21 Mei: Kisah Detik-detik Lengsernya Soeharto dan Orde Baru

  • Arry
  • 21 Mei 2022 12:01
Mantan Presiden Soeharto(ist/ist)

21 Mei menjadi salah satu hari bersejarah bagi bangsa Indonesia. Tepat 24 tahun lalu, atau 21 Mei 1998, terjadi peristiwa saat Soeharto mengundurkan diri sebagai Presiden Indonesia.

Lengsernya Soeharto ini pun menandai berakhirnya era Orde Baru yang berjalan selama 32 tahun. Selain itu, 21 Mei 1998 juga menandakan dimulainya era Orde Reformasi.

Menjelang lengsernya Soeharto ini kondisi Indonesia memanas. Demo mahasiswa terjadi di mana-mana. Puncaknya pada 12 Mei 1998, empat mahasiswa Universitas Trisakti tewas saat demo di depan kampusnya.
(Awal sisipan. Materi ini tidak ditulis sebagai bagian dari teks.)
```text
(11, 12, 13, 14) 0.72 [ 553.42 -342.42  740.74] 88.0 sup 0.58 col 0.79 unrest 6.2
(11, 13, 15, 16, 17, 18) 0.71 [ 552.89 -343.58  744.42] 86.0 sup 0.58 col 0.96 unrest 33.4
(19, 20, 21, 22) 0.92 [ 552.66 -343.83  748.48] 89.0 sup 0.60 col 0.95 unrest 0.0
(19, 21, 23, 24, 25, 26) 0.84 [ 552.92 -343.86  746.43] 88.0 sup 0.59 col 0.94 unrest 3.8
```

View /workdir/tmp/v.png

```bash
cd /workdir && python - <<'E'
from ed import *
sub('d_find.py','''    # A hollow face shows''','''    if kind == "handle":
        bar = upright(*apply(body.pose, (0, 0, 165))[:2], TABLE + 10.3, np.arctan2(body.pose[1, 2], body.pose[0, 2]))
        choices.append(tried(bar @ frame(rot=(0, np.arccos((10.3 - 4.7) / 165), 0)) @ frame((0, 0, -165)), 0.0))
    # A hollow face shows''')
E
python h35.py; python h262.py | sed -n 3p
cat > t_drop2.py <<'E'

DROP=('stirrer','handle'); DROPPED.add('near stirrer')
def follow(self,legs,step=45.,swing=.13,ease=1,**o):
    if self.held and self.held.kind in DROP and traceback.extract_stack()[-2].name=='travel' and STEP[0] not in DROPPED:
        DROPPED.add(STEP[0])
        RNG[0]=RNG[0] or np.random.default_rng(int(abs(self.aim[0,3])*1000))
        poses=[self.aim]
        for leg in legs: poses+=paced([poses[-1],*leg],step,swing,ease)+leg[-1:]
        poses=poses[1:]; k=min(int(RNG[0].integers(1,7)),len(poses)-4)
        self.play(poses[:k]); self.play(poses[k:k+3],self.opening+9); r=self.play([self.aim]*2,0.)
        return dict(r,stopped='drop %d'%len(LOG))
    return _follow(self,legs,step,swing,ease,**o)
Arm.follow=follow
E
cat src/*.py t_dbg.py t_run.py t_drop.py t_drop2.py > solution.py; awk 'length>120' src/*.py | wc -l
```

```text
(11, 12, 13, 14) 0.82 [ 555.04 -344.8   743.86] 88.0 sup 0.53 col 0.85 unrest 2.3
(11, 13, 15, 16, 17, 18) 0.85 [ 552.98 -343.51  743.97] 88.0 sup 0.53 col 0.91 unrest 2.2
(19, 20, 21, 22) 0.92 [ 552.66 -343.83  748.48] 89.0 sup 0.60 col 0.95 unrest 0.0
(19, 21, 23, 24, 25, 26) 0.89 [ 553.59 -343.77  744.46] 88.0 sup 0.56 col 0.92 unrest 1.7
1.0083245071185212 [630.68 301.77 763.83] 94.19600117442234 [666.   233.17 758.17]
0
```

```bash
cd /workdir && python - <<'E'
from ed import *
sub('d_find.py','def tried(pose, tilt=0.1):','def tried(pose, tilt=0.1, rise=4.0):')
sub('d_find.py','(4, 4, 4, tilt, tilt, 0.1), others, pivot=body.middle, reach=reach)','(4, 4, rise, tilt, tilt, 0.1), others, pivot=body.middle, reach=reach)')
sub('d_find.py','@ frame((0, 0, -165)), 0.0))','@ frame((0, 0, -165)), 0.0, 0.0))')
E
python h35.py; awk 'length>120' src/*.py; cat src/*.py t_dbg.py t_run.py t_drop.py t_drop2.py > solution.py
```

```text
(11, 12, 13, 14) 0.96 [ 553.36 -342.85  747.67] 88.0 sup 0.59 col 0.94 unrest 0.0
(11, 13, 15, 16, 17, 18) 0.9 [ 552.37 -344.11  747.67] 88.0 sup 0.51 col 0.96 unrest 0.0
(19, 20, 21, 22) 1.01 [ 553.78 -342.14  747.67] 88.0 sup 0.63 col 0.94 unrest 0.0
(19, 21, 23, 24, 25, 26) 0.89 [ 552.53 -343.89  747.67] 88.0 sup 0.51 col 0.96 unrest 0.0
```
Mereka menggelar aksi menuntut Presiden Soeharto turun dari jabatannya.

Peristiwa Trisakti itu pun menimbulkan kemarahan di mana-mana. Suasana Jakarta porak poranda. Jalanan diblokade militer, pasar-pasar dibakar, hingga terjadi penjarahan di pusat perbelanjaan.

Mahasiswa pun berbondong-bondong menguasai Gedung DPR Senayan, Jakarta, pada 18 Mei 2021. Puluhan ribu mahasiswa dari berbagai universitas berhasil menguasai gedung Parlemen.

Tak hanya mahasiswa, sejumlah ormas hingga tokoh masyarakat pun hadir menyuarakan hal yang sama. Mereka mendesak agar MPR segera menggelar sidang istimewa agar krisis ekonomi dan politik segera teratasi.

Namun, aksi mahasiswa itu justru ditanggapi Soeharto dengan berencana membentuk Komite Reformasi.

Dalam buku "Detik-detik yang Menentukan: Jalan Panjang Indonesia Menuju Demokrasi", diebutkan saat itu Soeharto mengundang sembilan tokoh ke Istana Merdeka. Mereka adalah Abdurrahman Wahid, Emha Ainun Nadjib, Nucholish Madjid, Ali Yafie, Malik Fadjar, Cholil Baidowi, Sumarsono, Achmad Bagdja, dan Ma'ruf Amin.

Permintaan Soeharto ditolak sembilan tokoh tersebut.